Elsevier

Geomorphology

Volume 199, 1 October 2013, Pages 214-224
Geomorphology

Review
Linking restoration ecology with coastal dune restoration

https://doi.org/10.1016/j.geomorph.2013.05.007Get rights and content

Highlights

  • Restoration of coastal dunes is needed because of the impact of human activities.

  • Coastal dune restoration can be contrasting: re-vegetation and de-vegetation.

  • We explored how the success of these restoration actions has been analyzed.

  • We contrasted restoration with the ecological theory of natural succession.

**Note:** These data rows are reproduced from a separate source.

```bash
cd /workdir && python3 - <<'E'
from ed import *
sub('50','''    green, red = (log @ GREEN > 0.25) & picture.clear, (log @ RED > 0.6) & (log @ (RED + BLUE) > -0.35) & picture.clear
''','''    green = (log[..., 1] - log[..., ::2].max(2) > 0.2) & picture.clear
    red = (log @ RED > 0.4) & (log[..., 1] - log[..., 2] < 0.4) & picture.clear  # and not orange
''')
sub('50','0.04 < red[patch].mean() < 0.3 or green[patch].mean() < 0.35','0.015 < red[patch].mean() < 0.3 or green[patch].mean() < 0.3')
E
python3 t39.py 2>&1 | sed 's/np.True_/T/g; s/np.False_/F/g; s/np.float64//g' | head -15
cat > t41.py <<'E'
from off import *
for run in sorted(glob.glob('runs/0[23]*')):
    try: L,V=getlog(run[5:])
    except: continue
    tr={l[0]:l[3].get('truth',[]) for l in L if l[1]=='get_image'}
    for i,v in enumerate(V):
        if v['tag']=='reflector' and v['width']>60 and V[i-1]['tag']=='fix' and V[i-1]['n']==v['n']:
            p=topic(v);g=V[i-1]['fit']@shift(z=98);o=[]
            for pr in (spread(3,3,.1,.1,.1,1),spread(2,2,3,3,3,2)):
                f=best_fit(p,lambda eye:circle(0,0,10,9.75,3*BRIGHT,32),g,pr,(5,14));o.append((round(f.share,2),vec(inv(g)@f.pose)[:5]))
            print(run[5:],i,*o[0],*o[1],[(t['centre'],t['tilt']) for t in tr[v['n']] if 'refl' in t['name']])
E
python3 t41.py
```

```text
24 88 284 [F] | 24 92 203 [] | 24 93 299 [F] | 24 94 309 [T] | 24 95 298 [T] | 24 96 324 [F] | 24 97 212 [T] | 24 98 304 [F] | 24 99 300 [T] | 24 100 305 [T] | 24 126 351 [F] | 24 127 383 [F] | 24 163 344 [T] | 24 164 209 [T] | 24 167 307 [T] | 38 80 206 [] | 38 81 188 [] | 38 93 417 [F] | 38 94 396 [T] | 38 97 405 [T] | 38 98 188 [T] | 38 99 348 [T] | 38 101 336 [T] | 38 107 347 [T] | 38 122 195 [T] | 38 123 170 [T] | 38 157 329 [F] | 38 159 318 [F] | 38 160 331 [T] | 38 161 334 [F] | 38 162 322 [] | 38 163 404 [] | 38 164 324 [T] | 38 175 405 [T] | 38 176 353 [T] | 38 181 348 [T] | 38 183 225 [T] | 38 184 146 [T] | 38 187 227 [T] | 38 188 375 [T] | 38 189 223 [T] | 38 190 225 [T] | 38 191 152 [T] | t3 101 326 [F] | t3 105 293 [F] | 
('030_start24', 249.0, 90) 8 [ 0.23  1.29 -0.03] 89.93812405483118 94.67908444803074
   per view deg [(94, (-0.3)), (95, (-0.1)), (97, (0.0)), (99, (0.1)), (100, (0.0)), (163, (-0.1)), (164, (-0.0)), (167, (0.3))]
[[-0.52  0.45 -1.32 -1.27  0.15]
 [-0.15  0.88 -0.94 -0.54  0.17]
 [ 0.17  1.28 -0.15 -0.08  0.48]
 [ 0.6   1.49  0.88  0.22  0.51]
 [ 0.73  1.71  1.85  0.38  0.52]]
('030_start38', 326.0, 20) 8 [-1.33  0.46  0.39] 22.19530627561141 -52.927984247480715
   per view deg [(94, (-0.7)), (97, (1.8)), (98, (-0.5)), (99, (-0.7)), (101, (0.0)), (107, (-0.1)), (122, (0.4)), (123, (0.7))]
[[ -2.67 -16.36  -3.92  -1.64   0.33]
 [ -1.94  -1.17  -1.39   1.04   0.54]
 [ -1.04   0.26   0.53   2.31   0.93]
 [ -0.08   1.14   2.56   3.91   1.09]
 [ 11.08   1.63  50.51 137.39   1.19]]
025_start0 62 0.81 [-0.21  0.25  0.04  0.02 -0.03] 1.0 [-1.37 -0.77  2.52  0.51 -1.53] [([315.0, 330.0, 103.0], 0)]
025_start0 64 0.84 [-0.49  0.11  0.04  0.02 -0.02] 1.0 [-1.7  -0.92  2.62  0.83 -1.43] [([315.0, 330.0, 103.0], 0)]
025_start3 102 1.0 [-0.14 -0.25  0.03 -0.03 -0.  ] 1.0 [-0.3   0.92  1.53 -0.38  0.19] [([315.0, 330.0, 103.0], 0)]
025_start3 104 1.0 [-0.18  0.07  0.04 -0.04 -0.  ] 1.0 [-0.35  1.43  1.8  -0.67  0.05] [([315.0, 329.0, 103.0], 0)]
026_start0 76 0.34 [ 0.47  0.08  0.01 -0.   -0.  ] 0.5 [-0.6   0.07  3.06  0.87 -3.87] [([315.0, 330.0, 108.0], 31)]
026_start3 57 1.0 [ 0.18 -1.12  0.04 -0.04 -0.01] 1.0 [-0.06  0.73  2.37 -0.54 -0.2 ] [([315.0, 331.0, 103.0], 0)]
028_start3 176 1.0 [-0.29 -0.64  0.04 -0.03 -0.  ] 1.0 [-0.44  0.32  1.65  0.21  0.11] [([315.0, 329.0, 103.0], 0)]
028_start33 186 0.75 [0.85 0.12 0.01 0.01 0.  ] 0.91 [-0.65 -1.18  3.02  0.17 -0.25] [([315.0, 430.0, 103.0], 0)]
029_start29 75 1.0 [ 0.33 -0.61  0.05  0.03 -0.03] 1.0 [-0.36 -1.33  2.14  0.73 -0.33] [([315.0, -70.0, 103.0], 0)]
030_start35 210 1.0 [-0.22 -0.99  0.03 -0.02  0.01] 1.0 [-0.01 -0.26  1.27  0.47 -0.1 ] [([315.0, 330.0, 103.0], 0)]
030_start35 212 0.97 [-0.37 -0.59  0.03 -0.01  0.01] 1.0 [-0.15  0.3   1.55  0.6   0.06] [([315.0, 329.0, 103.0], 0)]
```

  • Ecosystem integrity was monitored more frequently than health and sustainability.

Abstract

Restoration and preservation of coastal dunes is urgently needed because of the increasingly rapid loss and degradation of these ecosystems because of many human activities. These activities alter natural processes and coastal dynamics, eliminate topographic variability, fragment, degrade or eliminate habitats, reduce diversity and threaten endemic species. The actions of coastal dune restoration that are already taking place span contrasting activities that range from revegetating and stabilizing the mobile substrate, to removing plant cover and increasing substrate mobility. Our goal was to review how the relative progress of the actions of coastal dune restoration has been assessed, according to the ecosystem attributes outlined by the Society of Ecological Restoration: namely, integrity, health and sustainability and that are derived from the ecological theory of succession. We reviewed the peer reviewed literature published since 1988 that is listed in the ISI Web of Science journals as well as additional references, such as key books. We exclusively focused on large coastal dune systems (such as transgressive and parabolic dunefields) located on natural or seminatural coasts. We found 150 articles that included “coastal dune”, “restoration” and “revegetation” in areas such as title, keywords and abstract. From these, 67 dealt specifically with coastal dune restoration. Most of the studies were performed in the USA, The Netherlands and South Africa, during the last two decades. Restoration success has been assessed directly and indirectly by measuring one or a few ecosystem variables. Some ecosystem attributes have been monitored more frequently (ecosystem integrity) than others (ecosystem health and sustainability). Finally, it is important to consider that ecological succession is a desirable approach in restoration actions. Natural dynamics and disturbances should be considered as part of the restored system, to improve ecosystem integrity, health and sustainability.

Introduction

For millennia, the coastal environment has been one of the preferred settings for urban, industrial and maritime development, and more recently, for mining, tourism and recreation (Nordstrom, 2008). Nearly 40% of the world human population lives within 60 km from the coast (Martínez et al., 2007), and it is expected that human encroachment on the coast will increase to 60% by 2020 (UNCED, 1992). Such a continuously growing population will result in an increasing human impact with the degradation or loss of coastal ecosystems. Of these, sandy beaches and coastal dunes are among the most damaged by human activities. Indeed, these unique ecosystems are increasingly becoming trapped between the expanding human populations and the effects of global climate change, such as sea level rise (Defeo and de Alava, 1995, Cencini, 1998, Nordstrom, 2000, Schlacher et al., 2007). These pressures act across multiple dimensions in time and space, and result in ecological impacts that occur at many temporal and spatial scales so that today the vast majority of beaches and coastal dunes are threatened by human activities (Nordstrom, 2008, Defeo et al., 2009).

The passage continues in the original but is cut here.